Los amigos con hijos viven aterrorizados de que sus hijos enfermen aunque sea levemente. El hijo de mi amigo tuvo fiebre hace poco, y no había medicamentos para la fiebre en la farmacia, ni hielo para una compresa fría. Las redes sociales están llenas de peticiones de medicamentos. La madre de alguien tiene una enfermedad cardíaca y necesita desesperadamente medicamentos para la presión arterial. El padre de alguien es diabético y necesita una bomba de insulina de repuesto. ¿Alguien tiene algo guardado? ¿Hay alguien que vaya a venir pronto del extranjero y pueda traer algunos? Los medicamentos psiquiátricos también son imposibles de encontrar: Muchas de las peticiones de medicamentos que encuentro son de personas que ya están sufriendo el síndrome de abstinencia. No hace mucho, Embrace, la línea nacional de ayuda al suicidio, anunció que cerraba temporalmente debido a los prolongados cortes de electricidad.
La gente está muriendo de enfermedades tratables, como las picaduras de escorpión y la fiebre, y están aumentando los casos graves de intoxicación alimentaria. Con tan poca refrigeración, casi todo lo que se compra corre el riesgo de estar contaminado. Es difícil saber qué comer. Planifico nuestras comidas en torno a tres o cuatro productos, la mayoría no perecederos. El pan es una de las pocas cosas seguras.

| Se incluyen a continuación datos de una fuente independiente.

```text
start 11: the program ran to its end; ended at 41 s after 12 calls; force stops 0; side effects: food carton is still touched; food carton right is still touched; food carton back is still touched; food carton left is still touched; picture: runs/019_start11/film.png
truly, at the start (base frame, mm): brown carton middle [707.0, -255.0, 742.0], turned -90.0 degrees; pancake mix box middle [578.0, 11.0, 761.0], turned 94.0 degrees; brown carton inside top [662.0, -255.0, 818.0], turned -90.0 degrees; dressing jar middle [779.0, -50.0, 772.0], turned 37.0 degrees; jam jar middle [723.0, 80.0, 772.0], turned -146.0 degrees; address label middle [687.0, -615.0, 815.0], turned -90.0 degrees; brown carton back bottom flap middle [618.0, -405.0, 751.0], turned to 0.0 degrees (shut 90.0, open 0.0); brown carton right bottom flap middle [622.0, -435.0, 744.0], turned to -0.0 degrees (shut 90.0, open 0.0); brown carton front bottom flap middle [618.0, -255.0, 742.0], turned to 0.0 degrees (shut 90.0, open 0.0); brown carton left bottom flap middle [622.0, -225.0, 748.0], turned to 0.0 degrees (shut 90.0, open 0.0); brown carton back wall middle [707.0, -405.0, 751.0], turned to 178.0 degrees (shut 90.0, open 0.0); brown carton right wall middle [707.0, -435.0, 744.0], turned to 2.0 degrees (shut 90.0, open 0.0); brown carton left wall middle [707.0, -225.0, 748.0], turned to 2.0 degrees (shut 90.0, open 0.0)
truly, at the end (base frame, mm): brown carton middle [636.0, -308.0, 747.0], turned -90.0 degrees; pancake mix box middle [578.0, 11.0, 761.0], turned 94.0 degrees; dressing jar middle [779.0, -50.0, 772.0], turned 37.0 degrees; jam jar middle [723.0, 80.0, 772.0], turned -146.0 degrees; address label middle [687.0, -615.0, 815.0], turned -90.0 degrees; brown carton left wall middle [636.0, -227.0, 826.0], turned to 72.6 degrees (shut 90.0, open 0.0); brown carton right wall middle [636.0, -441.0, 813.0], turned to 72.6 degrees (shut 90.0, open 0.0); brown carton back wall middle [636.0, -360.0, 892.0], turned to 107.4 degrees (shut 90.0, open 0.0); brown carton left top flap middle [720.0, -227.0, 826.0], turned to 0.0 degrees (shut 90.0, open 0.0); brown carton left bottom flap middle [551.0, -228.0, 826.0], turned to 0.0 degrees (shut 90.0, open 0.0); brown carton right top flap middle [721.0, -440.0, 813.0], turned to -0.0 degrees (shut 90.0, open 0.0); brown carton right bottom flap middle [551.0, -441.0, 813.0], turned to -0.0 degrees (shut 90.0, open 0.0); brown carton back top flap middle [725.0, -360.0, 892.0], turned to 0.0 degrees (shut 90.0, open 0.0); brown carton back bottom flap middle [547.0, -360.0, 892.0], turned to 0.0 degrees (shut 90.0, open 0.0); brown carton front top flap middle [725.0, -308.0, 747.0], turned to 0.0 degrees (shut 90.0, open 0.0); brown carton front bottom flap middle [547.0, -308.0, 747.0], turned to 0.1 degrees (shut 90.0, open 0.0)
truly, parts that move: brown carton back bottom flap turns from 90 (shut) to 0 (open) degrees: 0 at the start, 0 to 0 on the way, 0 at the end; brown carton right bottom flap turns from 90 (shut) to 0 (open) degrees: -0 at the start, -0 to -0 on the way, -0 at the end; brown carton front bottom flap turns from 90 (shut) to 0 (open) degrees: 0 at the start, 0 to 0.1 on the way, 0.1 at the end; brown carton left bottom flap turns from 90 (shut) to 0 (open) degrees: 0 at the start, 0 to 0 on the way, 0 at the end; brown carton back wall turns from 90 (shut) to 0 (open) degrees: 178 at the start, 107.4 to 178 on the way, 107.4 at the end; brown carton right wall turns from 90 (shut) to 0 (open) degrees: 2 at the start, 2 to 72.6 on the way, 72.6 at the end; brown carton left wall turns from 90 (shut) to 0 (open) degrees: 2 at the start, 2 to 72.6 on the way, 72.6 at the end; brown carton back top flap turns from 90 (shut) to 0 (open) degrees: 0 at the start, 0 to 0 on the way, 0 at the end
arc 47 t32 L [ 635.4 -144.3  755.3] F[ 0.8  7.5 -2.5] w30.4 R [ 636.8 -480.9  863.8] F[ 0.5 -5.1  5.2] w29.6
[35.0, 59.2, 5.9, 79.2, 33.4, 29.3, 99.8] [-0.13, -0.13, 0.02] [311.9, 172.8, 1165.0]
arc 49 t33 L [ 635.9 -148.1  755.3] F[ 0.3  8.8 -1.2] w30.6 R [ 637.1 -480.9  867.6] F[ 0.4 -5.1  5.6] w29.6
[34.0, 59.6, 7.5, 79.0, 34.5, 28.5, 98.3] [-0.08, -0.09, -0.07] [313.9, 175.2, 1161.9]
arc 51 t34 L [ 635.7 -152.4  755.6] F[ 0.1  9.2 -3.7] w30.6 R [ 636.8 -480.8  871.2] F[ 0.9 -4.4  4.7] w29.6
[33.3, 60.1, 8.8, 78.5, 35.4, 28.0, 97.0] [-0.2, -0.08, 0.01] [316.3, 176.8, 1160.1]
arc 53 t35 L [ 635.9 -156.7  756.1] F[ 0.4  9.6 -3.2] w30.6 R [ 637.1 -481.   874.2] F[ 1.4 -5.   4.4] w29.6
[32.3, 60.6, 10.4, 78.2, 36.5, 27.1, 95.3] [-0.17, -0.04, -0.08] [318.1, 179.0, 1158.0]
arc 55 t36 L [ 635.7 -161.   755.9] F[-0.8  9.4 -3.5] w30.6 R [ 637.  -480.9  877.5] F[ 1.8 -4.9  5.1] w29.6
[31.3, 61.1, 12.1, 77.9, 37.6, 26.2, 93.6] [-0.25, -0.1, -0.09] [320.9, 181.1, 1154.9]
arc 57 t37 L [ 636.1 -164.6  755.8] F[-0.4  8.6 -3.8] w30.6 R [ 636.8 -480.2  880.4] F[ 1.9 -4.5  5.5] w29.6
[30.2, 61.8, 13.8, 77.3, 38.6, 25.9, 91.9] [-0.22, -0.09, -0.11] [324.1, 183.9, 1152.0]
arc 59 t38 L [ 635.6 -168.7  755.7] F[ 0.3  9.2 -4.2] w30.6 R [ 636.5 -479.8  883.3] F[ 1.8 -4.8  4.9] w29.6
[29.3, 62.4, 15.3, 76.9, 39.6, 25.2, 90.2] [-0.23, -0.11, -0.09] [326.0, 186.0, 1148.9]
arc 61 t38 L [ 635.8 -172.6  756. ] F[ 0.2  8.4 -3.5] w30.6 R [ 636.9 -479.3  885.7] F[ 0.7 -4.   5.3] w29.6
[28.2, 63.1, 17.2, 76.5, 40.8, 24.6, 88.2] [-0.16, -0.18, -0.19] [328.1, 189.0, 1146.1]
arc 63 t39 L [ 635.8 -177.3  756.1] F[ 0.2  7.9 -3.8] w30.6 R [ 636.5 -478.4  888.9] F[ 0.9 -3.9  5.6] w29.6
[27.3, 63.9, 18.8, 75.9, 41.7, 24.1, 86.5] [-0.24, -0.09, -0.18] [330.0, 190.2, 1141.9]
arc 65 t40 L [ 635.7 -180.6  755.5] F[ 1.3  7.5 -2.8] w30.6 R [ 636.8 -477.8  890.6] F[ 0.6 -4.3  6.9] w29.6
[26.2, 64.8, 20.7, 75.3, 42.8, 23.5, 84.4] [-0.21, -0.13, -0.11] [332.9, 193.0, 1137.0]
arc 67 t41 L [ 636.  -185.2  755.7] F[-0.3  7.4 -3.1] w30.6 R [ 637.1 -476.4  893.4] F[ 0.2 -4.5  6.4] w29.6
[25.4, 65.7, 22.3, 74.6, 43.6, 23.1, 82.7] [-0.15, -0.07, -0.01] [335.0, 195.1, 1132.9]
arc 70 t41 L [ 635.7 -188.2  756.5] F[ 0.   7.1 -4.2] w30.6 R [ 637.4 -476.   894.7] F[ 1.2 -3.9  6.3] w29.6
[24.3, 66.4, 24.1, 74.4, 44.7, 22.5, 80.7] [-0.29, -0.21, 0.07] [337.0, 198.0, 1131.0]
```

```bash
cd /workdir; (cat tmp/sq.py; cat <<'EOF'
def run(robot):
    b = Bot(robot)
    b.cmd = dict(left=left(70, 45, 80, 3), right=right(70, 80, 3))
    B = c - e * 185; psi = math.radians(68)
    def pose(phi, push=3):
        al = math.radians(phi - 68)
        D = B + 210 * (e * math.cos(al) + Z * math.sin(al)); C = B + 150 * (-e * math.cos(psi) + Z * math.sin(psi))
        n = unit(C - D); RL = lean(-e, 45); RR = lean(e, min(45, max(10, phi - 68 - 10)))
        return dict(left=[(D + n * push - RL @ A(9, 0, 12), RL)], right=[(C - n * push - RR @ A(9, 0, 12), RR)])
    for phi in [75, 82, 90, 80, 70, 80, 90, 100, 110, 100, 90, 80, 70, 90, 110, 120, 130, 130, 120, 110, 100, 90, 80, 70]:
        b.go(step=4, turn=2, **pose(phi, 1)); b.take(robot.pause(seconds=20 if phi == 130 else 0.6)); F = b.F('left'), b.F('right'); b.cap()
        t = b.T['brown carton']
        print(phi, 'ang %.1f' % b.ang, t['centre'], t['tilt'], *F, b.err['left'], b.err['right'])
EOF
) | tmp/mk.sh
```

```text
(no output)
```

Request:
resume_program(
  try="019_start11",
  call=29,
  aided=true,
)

A cada paso debo recordarlo: Soy uno de los pocos afortunados. Por cada dificultad que estoy viviendo, hay quienes lo tienen peor. Tengo cuatro horas de energía del generador al día; muchos no tienen ninguna. Soy lo suficientemente sano como para subir y bajar las escaleras cada vez que necesito salir de mi apartamento; los ancianos y los discapacitados están encerrados en casa. Trabajo desde casa; no tengo que renunciar al trabajo para pasar días enteros haciendo cola para conseguir combustible. El salario mínimo mensual vale ahora menos de 50 dólares, mientras que sólo el precio de los alimentos ha subido más de un 500% en el último año.
Esta lista de privilegios no es un mero ejercicio de limpieza de conciencia. Es la forma en que todos tratamos de recordarnos que las cosas siempre podrían ser más insoportables, por lo que quejarse es inútil. Hace tiempo que se han descartado los estándares con los que se miden las condiciones de vida "normales" o "aceptables". La gente que tiene los medios para hacerlo se va. Cada semana me despido de un querido amigo.
Beirut, tal y como la conocíamos, ha desaparecido. Incluso durante la guerra civil de 1975-90, la ciudad gozaba de cierto caché. Había bombardeos, pero también glamour, un entusiasmo por la vida como una corriente eléctrica. Pero ahora las franjas de vida nocturna están en su mayoría cerradas y oscuras. Durante la guerra hubo un alto el fuego que permitió un cierto descanso, aunque fuera fugaz. Pero en un mundo que funciona con combustibles fósiles, ¿qué vida es posible cuando ya no están disponibles? ¿Qué vida sin electricidad, sin coches, sin gas para cocinar, sin Internet, sin agua potable? No hay descanso en este tipo de guerra económica.
Porque eso es exactamente lo que es. El combustible y las medicinas, aunque escasos, no son del todo inaccesibles. Son inalcanzables, acaparados por individuos y organizaciones con conexiones políticas, susceptibles de ser exportados o vendidos en el mercado negro.
En un mundo en el que la búsqueda maximalista del beneficio es suprema, este comportamiento es simplemente la forma en que el sistema fue construido para funcionar. El Líbano no es una excepción. Es un anticipo de lo que ocurre cuando la gente se queda sin recursos que cree que son infinitos. Así de rápido puede colapsar una sociedad. Esto es lo que parece cuando el mundo tal y como lo conocemos se acaba.